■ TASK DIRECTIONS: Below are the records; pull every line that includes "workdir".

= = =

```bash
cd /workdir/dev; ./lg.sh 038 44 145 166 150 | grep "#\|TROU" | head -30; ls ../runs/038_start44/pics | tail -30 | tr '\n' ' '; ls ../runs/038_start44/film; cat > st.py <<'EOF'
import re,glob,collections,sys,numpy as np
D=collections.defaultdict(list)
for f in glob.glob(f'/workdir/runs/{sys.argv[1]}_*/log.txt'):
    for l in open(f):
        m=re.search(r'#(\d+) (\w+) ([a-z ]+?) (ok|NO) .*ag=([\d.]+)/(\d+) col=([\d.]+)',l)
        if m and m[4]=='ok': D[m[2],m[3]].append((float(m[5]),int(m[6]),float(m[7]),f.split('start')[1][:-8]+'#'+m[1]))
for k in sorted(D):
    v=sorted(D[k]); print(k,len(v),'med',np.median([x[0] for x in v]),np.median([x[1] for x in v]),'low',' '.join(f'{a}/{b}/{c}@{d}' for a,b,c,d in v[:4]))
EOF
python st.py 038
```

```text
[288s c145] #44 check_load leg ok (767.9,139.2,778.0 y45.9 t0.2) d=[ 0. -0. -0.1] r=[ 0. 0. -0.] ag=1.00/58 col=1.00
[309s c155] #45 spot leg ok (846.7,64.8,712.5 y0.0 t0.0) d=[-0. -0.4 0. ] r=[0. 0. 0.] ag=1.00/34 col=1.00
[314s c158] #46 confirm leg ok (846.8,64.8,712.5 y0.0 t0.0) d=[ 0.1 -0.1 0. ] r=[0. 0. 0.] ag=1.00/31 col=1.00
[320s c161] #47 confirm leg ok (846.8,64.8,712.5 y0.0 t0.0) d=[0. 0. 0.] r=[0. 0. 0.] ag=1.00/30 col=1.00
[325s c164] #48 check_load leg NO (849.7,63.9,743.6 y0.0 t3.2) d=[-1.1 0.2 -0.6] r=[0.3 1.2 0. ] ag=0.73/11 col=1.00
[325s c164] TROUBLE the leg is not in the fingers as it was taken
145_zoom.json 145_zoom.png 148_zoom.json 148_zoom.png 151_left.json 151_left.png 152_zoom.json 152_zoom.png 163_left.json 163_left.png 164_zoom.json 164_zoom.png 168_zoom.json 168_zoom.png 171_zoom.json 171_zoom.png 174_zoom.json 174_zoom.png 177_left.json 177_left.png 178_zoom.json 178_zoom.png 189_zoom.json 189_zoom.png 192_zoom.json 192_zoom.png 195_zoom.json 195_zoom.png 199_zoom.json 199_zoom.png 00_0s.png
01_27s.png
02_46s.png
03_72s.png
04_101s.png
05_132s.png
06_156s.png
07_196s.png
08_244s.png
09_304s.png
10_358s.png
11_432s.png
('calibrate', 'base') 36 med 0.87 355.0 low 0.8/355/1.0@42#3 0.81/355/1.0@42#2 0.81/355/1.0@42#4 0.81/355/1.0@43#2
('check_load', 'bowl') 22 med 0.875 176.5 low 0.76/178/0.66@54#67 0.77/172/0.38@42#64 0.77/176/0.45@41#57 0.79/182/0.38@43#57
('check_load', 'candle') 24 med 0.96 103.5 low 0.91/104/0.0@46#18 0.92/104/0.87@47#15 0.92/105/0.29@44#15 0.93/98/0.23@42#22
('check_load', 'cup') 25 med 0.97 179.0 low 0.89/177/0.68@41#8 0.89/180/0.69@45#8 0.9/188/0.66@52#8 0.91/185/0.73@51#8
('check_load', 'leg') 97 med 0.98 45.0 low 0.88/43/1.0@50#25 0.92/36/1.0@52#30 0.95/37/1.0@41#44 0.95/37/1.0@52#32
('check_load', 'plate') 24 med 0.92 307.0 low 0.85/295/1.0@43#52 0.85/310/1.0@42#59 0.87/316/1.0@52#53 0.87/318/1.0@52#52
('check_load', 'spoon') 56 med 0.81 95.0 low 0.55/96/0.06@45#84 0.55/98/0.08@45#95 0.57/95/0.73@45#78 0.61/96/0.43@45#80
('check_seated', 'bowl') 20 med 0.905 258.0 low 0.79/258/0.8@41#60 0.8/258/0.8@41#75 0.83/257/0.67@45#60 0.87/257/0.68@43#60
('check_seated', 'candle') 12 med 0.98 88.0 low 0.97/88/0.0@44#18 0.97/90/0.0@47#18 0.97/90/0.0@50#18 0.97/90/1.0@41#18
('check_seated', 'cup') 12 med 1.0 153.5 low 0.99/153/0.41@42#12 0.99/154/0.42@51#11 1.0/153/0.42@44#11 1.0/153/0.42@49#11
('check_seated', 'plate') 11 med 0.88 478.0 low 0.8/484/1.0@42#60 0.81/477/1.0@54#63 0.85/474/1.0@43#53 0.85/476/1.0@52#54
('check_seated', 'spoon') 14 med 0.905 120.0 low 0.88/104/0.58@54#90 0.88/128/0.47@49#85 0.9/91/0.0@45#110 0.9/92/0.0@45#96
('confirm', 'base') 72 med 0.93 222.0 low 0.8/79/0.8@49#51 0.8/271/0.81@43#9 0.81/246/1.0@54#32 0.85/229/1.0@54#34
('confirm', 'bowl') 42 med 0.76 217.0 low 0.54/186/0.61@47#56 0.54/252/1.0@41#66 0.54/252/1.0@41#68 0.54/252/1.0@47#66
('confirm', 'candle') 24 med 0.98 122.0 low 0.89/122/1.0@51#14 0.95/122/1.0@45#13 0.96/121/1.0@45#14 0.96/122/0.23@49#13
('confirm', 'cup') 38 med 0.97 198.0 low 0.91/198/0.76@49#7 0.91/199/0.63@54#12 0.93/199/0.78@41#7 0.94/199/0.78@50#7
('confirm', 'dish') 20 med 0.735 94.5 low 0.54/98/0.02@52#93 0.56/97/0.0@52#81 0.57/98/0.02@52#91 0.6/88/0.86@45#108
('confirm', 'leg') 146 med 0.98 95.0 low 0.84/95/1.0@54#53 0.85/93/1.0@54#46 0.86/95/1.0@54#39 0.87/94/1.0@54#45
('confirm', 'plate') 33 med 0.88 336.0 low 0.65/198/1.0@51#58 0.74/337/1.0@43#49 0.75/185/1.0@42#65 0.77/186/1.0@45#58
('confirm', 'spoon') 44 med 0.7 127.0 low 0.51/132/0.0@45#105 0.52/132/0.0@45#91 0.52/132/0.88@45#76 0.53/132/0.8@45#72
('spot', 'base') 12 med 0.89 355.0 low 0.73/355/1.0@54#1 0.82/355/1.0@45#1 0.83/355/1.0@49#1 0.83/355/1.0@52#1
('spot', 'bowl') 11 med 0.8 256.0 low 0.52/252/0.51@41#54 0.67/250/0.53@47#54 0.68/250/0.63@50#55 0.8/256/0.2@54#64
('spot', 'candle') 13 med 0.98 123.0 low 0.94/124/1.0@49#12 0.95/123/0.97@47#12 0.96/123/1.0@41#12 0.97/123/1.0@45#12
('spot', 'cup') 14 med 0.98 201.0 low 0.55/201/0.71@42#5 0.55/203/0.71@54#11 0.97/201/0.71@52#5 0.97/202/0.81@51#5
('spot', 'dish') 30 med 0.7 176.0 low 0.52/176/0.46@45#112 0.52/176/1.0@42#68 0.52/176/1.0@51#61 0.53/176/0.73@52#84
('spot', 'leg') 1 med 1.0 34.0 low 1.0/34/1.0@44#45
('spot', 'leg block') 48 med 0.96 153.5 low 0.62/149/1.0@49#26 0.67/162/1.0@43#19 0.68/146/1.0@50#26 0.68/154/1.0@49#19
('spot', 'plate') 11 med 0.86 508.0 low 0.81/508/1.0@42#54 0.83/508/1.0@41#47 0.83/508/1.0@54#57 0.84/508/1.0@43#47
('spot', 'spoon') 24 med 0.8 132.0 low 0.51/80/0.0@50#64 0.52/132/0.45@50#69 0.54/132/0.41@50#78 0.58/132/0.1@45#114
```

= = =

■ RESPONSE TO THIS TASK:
cd /workdir/dev; ./lg.sh 038 44 145 166 150 | grep "#\|TROU" | head -30; ls ../runs/038_start44/pics | tail -30 | tr '\n' ' '; ls ../runs/038_start44/film; cat > st.py <<'EOF'
for f in glob.glob(f'/workdir/runs/{sys.argv[1]}_*/log.txt'):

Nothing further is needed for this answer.